Walau Menhan Jepang menganggap kedua rudal yang tercebur di Laut Jepang itu tidak mengancam negerinya, protes keras tetap dilayangkan ke Pyongyang, sementara nelayan negeri matahari terbit itu dilarang mendekati lokasi jatuhnya rudal.
Dewan Keamanan Nasional Korsel melontarkan keprihatinannya atas peluncuran rudal tersebut dan meminta Korut menghentikan aksi yang bisa memicu ketegangan militer.
Trump Anggap Enteng
Sementara Presiden Trump menganggap enteng aksi Korut dengan mengatakan bahwa Presiden Kim berterus terang padanya terkait rencana ujicoba rudal-rudal jarak dekat yang memang tidak dibatasi (berbeda dengan Traktat Kesepakatan Nuklir Jarak Menengah – INF antara AS dan Rusia, sebelumnya Uni Soviet-red)

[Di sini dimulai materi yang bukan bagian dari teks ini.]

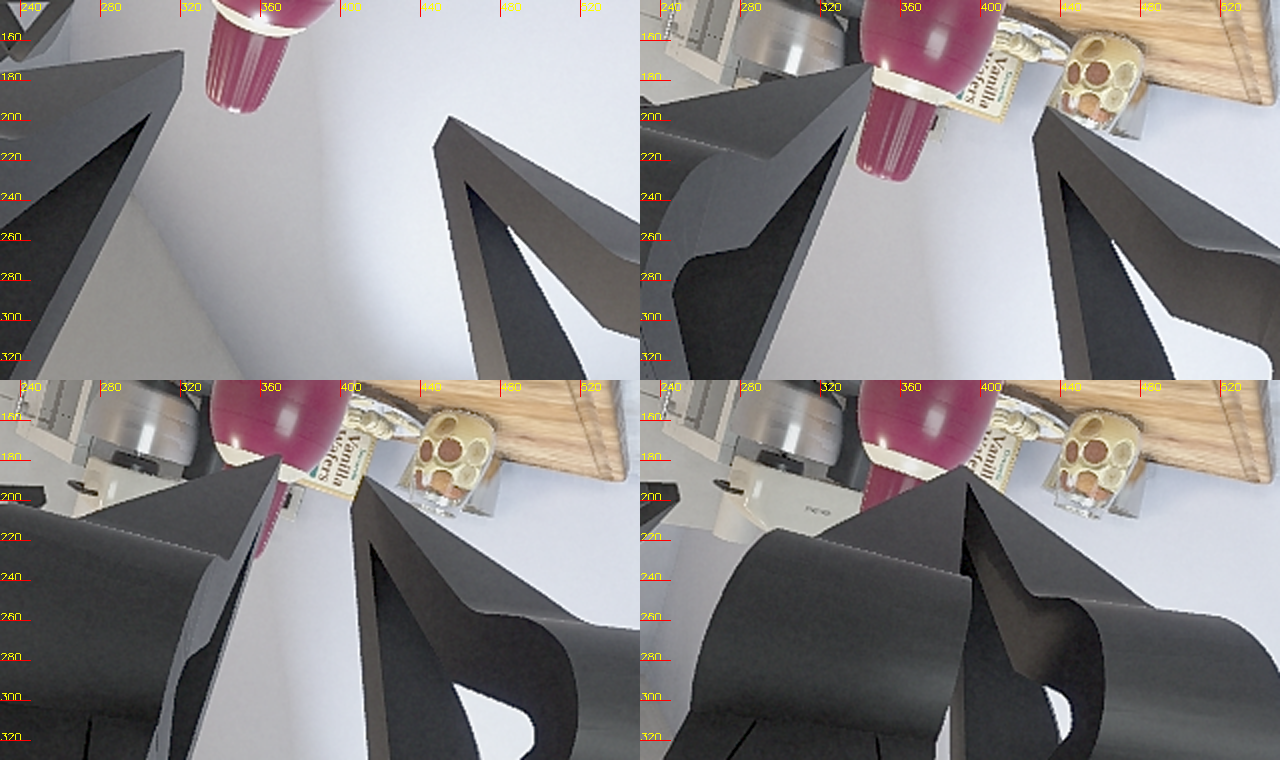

Sebaliknya Menlu Korut Ri Yong Ho mengingatkan, negaranya akan menjadi ancaman utama terhadap AS jika negara Paman Sam itu tidak menghentikan sanksi ekonominya yang dikenakan terhadap Korut.
Di tempat terpisah, Panglima Garda Revolusi Iran Mayjen Hosein Salami kepada Kantor Berita Taslim, Sabtu (24/8) mengatakan, negaranya baru saja melakukan uji coba rudal, namun tanpa merincinya lebih jauh.
Menurut cacatan, walau terkena sanksi embargo bertahun-tahun dari AS, Iran atas bantuan Rusia, China dan Korut, terus mengembangkan sendiri peralatan militernya termasuk rudal-rudal balistik.
Paling tidak ada tiga jenis rudal balistik Iran berjarak jangkau 1.000 Km yakni Dezful dan Shahab-3, bahkan Haveyzeh menjangkau 1.350 Km.
Iran juga mengembangkan sistem rudal pertahanan udara BAVAR-373 berjangkauan 200 Km atau setara dengan S-300 buatan Rusia, juga tank tempur utama Karrar, modifikasi tank T-72 Rusia.
Sementara itu Kemhan Rusia melaporkan, pihaknya Sabtu lalu juga melakukan uji coba rudal balistik RSM-54 Sineva berbahan bakar cair dan RSM-56 Bulava berbahan bakar padat yang diluncurkan dari dua kapal selam dari Laut Barentz.
Di tengah kemitraan dan globalisasi di era now ternyata lomba senjata pembunuh massal masih terus berlangsung.
“Si Vis Pacem Para Bellum”. Yang ingin damai harus siap berperang!